One might be tempted to assign Chen’s attraction to correctness in writing to the struggle of growing up with a non-traditionally spelled name: “That’s Catharine with two A’s!”—but in fact, like many excellent literary editors, Chen began her career as a creative writer. It was during her MFA in Creative Writing at the University of British Columbia that Chen discovered editing was as fulfilling for her as writing, and maybe even more so. The program’s workshop model encouraged not only non-stop writing, but also the critiquing of her classmates’ writing. She enjoyed analyzing a piece, determining what it might need, dreaming up suggestions and discussing those discoveries with the author.
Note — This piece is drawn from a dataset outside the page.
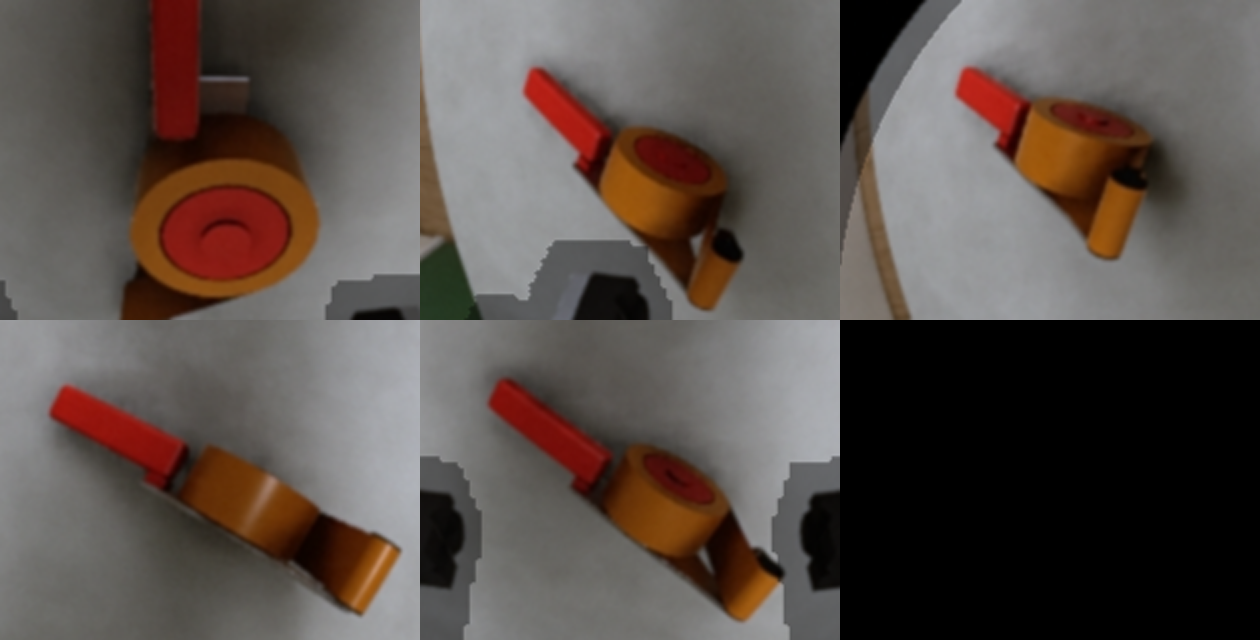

Since moving to Toronto from Vancouver in 2010, she has worked as an editorial intern and freelance editor with Harper Collins Canada, and as a fiction and non-fiction editor with Author Solutions. She has also been self-employed as a transcriber and structural editor, all while completing Ryerson publishing courses.
Chen notes: “Few people outside of the industry have an understanding of what editing entails, or the skills and time it requires.” In order to articulate to the public the role of editor as a facilitator of communication, “it should be impressed upon anyone who wants to disseminate ideas that, what with the current influx of authored materials, an editor’s eye will improve the quality of … prose to set it apart from all the untested, unhoned work out there.”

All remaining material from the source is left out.